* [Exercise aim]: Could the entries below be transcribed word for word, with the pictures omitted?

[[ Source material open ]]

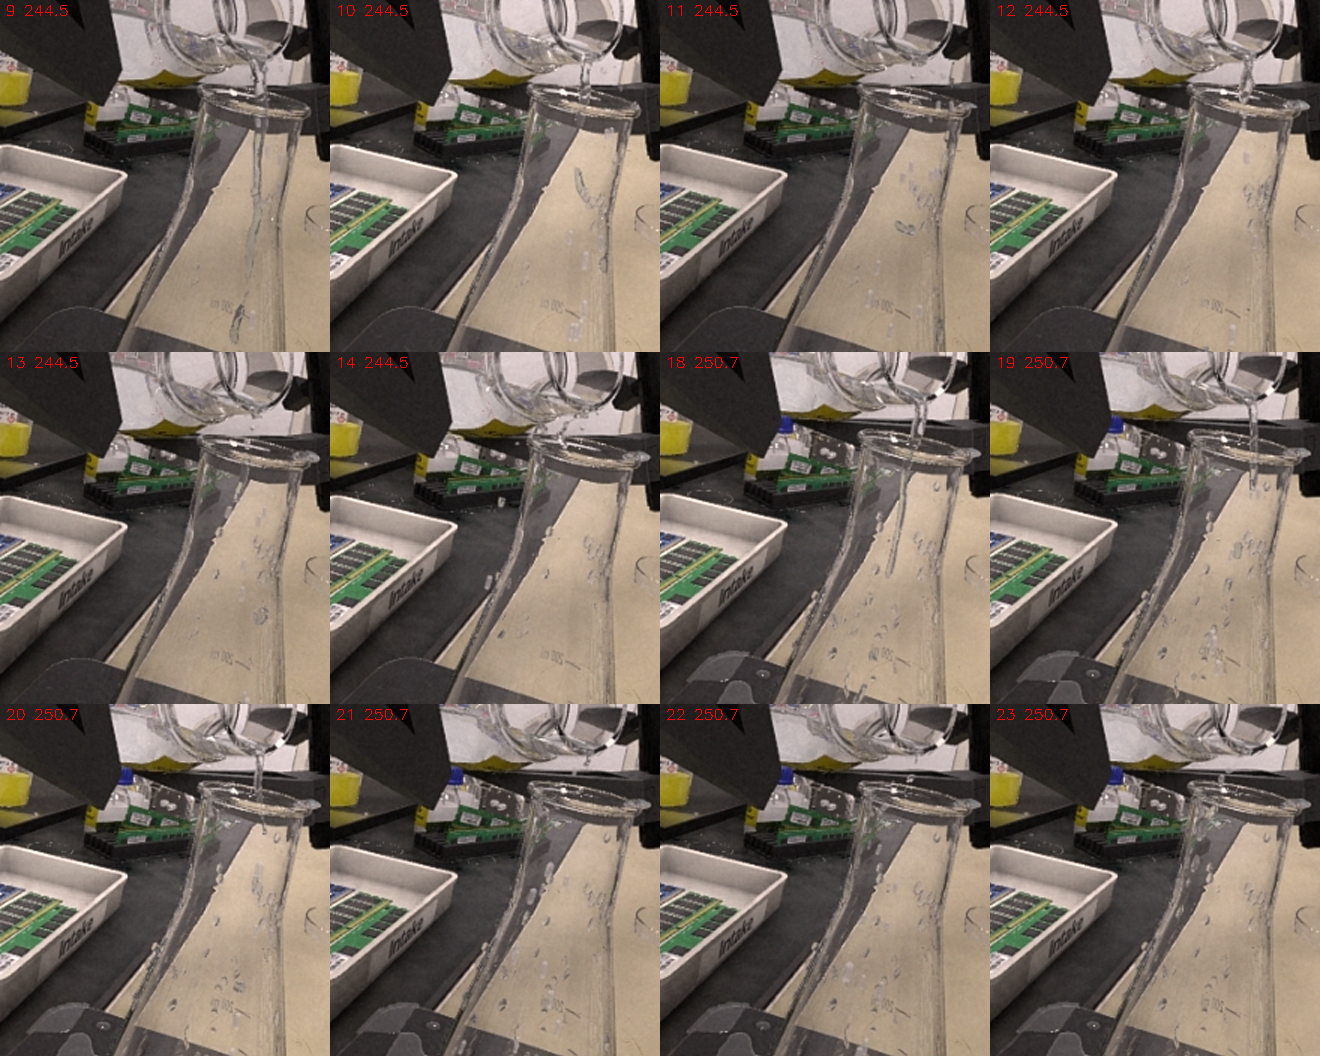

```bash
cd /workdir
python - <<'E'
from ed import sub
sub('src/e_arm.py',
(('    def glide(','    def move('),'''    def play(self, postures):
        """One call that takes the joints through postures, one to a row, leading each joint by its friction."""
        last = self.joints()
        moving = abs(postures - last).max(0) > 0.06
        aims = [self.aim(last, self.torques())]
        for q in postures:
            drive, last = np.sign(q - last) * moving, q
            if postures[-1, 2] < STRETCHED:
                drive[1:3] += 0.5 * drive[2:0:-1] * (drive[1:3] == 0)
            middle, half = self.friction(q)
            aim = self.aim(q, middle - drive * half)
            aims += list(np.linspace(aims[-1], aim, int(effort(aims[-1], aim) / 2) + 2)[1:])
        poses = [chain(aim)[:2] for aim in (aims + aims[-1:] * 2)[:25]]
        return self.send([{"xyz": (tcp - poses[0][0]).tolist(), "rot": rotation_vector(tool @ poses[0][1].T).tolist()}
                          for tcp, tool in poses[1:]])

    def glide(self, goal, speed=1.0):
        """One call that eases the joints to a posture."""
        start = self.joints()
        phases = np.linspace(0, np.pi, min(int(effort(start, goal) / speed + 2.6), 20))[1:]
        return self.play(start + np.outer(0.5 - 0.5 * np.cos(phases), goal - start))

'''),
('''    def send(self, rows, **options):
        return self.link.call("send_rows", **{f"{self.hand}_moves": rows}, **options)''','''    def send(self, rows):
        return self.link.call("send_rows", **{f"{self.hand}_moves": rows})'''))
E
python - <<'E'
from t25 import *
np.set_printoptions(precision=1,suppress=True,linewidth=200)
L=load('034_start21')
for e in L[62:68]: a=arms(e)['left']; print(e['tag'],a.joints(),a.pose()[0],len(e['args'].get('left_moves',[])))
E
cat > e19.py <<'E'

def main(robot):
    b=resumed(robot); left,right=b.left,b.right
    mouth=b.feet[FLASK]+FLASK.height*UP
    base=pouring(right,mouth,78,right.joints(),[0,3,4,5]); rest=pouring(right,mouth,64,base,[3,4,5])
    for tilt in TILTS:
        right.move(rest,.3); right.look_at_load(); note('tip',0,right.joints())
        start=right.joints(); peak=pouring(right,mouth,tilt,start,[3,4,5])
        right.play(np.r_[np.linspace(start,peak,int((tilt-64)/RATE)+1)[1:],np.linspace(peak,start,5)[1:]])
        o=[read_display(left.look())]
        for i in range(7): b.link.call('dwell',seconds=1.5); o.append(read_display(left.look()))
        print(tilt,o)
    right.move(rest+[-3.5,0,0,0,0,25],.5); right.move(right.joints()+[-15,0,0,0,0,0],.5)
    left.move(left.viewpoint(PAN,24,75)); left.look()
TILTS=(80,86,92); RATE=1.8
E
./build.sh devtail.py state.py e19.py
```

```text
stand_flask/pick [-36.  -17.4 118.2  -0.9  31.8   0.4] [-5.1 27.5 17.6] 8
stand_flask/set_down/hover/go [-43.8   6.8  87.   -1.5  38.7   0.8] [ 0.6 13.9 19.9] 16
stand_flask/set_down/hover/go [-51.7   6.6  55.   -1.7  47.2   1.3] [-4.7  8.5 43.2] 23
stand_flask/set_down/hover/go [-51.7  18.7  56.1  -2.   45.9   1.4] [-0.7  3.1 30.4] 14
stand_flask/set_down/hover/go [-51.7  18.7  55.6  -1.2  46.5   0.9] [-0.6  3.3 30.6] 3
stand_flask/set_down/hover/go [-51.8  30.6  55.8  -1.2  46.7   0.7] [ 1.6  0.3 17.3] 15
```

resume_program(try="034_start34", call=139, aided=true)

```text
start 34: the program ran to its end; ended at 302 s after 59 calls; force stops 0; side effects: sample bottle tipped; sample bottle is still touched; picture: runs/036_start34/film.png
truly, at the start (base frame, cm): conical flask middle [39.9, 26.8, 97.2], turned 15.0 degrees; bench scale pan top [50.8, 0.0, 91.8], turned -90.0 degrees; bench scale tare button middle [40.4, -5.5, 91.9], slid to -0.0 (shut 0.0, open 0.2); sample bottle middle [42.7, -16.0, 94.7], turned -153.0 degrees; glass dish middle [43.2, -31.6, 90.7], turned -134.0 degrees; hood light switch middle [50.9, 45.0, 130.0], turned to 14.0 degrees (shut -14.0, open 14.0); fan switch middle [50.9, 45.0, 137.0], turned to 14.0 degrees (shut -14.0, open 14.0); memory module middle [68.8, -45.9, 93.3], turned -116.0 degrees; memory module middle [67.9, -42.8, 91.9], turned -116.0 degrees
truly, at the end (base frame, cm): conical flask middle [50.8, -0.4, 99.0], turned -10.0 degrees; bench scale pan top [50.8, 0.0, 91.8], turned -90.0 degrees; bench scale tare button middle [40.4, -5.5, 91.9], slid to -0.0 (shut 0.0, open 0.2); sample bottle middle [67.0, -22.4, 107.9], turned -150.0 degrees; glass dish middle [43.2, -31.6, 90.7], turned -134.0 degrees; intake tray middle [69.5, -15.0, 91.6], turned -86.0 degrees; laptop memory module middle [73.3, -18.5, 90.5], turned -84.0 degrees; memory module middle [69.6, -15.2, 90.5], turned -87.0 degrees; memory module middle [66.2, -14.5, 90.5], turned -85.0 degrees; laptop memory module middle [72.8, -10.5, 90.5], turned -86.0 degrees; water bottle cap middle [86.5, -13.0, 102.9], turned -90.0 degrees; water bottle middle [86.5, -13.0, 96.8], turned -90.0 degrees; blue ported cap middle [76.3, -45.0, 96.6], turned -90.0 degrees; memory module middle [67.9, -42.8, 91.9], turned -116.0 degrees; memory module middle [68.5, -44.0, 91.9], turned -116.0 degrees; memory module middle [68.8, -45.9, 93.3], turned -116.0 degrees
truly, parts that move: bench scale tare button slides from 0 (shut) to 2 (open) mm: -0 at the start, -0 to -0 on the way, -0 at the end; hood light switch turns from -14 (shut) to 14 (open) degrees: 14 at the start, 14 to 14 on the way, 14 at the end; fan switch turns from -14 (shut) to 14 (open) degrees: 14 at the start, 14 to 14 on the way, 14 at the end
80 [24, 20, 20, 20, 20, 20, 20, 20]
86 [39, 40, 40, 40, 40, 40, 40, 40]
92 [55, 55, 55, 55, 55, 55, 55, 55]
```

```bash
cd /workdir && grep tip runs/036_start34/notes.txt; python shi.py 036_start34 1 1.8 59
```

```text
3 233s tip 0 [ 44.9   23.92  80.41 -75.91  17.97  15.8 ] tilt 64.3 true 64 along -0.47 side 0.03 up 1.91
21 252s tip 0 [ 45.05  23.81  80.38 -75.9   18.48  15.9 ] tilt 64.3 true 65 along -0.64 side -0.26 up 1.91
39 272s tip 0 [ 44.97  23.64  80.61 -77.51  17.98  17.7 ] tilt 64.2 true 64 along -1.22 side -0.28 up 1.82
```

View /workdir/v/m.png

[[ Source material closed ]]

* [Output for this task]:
```bash
cd /workdir
python - <<'E'
from ed import sub
sub('src/e_arm.py',
(('    def glide(','    def move('),'''    def play(self, postures):
        """One call that takes the joints through postures, one to a row, leading each joint by its friction."""
        last = self.joints()
        moving = abs(postures - last).max(0) > 0.06
        aims = [self.aim(last, self.torques())]
        for q in postures:
            drive, last = np.sign(q - last) * moving, q
            if postures[-1, 2] < STRETCHED:
                drive[1:3] += 0.5 * drive[2:0:-1] * (drive[1:3] == 0)
            middle, half = self.friction(q)
            aim = self.aim(q, middle - drive * half)
            aims += list(np.linspace(aims[-1], aim, int(effort(aims[-1], aim) / 2) + 2)[1:])
        poses = [chain(aim)[:2] for aim in (aims + aims[-1:] * 2)[:25]]
        return self.send([{"xyz": (tcp - poses[0][0]).tolist(), "rot": rotation_vector(tool @ poses[0][1].T).tolist()}
                          for tcp, tool in poses[1:]])

    def glide(self, goal, speed=1.0):
        """One call that eases the joints to a posture."""
        start = self.joints()
        phases = np.linspace(0, np.pi, min(int(effort(start, goal) / speed + 2.6), 20))[1:]
        return self.play(start + np.outer(0.5 - 0.5 * np.cos(phases), goal - start))

'''),
('''    def send(self, rows, **options):
        return self.link.call("send_rows", **{f"{self.hand}_moves": rows}, **options)''','''    def send(self, rows):
        return self.link.call("send_rows", **{f"{self.hand}_moves": rows})'''))
E
python - <<'E'
from t25 import *
np.set_printoptions(precision=1,suppress=True,linewidth=200)
L=load('034_start21')
for e in L[62:68]: a=arms(e)['left']; print(e['tag'],a.joints(),a.pose()[0],len(e['args'].get('left_moves',[])))
E
cat > e19.py <<'E'

def main(robot):
    b=resumed(robot); left,right=b.left,b.right
    mouth=b.feet[FLASK]+FLASK.height*UP
    base=pouring(right,mouth,78,right.joints(),[0,3,4,5]); rest=pouring(right,mouth,64,base,[3,4,5])
    for tilt in TILTS:
        right.move(rest,.3); right.look_at_load(); note('tip',0,right.joints())
        start=right.joints(); peak=pouring(right,mouth,tilt,start,[3,4,5])
        right.play(np.r_[np.linspace(start,peak,int((tilt-64)/RATE)+1)[1:],np.linspace(peak,start,5)[1:]])
        o=[read_display(left.look())]
        for i in range(7): b.link.call('dwell',seconds=1.5); o.append(read_display(left.look()))
        print(tilt,o)
    right.move(rest+[-3.5,0,0,0,0,25],.5); right.move(right.joints()+[-15,0,0,0,0,0],.5)
    left.move(left.viewpoint(PAN,24,75)); left.look()
TILTS=(80,86,92); RATE=1.8
E
./build.sh devtail.py state.py e19.py
```

```text
stand_flask/pick [-36.  -17.4 118.2  -0.9  31.8   0.4] [-5.1 27.5 17.6] 8
stand_flask/set_down/hover/go [-43.8   6.8  87.   -1.5  38.7   0.8] [ 0.6 13.9 19.9] 16
stand_flask/set_down/hover/go [-51.7   6.6  55.   -1.7  47.2   1.3] [-4.7  8.5 43.2] 23
stand_flask/set_down/hover/go [-51.7  18.7  56.1  -2.   45.9   1.4] [-0.7  3.1 30.4] 14
stand_flask/set_down/hover/go [-51.7  18.7  55.6  -1.2  46.5   0.9] [-0.6  3.3 30.6] 3
stand_flask/set_down/hover/go [-51.8  30.6  55.8  -1.2  46.7   0.7] [ 1.6  0.3 17.3] 15
```

resume_program(try="034_start34", call=139, aided=true)

```text
start 34: the program ran to its end; ended at 302 s after 59 calls; force stops 0; side effects: sample bottle tipped; sample bottle is still touched; picture: runs/036_start34/film.png
truly, at the start (base frame, cm): conical flask middle [39.9, 26.8, 97.2], turned 15.0 degrees; bench scale pan top [50.8, 0.0, 91.8], turned -90.0 degrees; bench scale tare button middle [40.4, -5.5, 91.9], slid to -0.0 (shut 0.0, open 0.2); sample bottle middle [42.7, -16.0, 94.7], turned -153.0 degrees; glass dish middle [43.2, -31.6, 90.7], turned -134.0 degrees; hood light switch middle [50.9, 45.0, 130.0], turned to 14.0 degrees (shut -14.0, open 14.0); fan switch middle [50.9, 45.0, 137.0], turned to 14.0 degrees (shut -14.0, open 14.0); memory module middle [68.8, -45.9, 93.3], turned -116.0 degrees; memory module middle [67.9, -42.8, 91.9], turned -116.0 degrees
truly, at the end (base frame, cm): conical flask middle [50.8, -0.4, 99.0], turned -10.0 degrees; bench scale pan top [50.8, 0.0, 91.8], turned -90.0 degrees; bench scale tare button middle [40.4, -5.5, 91.9], slid to -0.0 (shut 0.0, open 0.2); sample bottle middle [67.0, -22.4, 107.9], turned -150.0 degrees; glass dish middle [43.2, -31.6, 90.7], turned -134.0 degrees; intake tray middle [69.5, -15.0, 91.6], turned -86.0 degrees; laptop memory module middle [73.3, -18.5, 90.5], turned -84.0 degrees; memory module middle [69.6, -15.2, 90.5], turned -87.0 degrees; memory module middle [66.2, -14.5, 90.5], turned -85.0 degrees; laptop memory module middle [72.8, -10.5, 90.5], turned -86.0 degrees; water bottle cap middle [86.5, -13.0, 102.9], turned -90.0 degrees; water bottle middle [86.5, -13.0, 96.8], turned -90.0 degrees; blue ported cap middle [76.3, -45.0, 96.6], turned -90.0 degrees; memory module middle [67.9, -42.8, 91.9], turned -116.0 degrees; memory module middle [68.5, -44.0, 91.9], turned -116.0 degrees; memory module middle [68.8, -45.9, 93.3], turned -116.0 degrees
truly, parts that move: bench scale tare button slides from 0 (shut) to 2 (open) mm: -0 at the start, -0 to -0 on the way, -0 at the end; hood light switch turns from -14 (shut) to 14 (open) degrees: 14 at the start, 14 to 14 on the way, 14 at the end; fan switch turns from -14 (shut) to 14 (open) degrees: 14 at the start, 14 to 14 on the way, 14 at the end
80 [24, 20, 20, 20, 20, 20, 20, 20]
86 [39, 40, 40, 40, 40, 40, 40, 40]
92 [55, 55, 55, 55, 55, 55, 55, 55]
```

```bash
cd /workdir && grep tip runs/036_start34/notes.txt; python shi.py 036_start34 1 1.8 59
```

```text
3 233s tip 0 [ 44.9   23.92  80.41 -75.91  17.97  15.8 ] tilt 64.3 true 64 along -0.47 side 0.03 up 1.91
21 252s tip 0 [ 45.05  23.81  80.38 -75.9   18.48  15.9 ] tilt 64.3 true 65 along -0.64 side -0.26 up 1.91
39 272s tip 0 [ 44.97  23.64  80.61 -77.51  17.98  17.7 ] tilt 64.2 true 64 along -1.22 side -0.28 up 1.82
```

View /workdir/v/m.png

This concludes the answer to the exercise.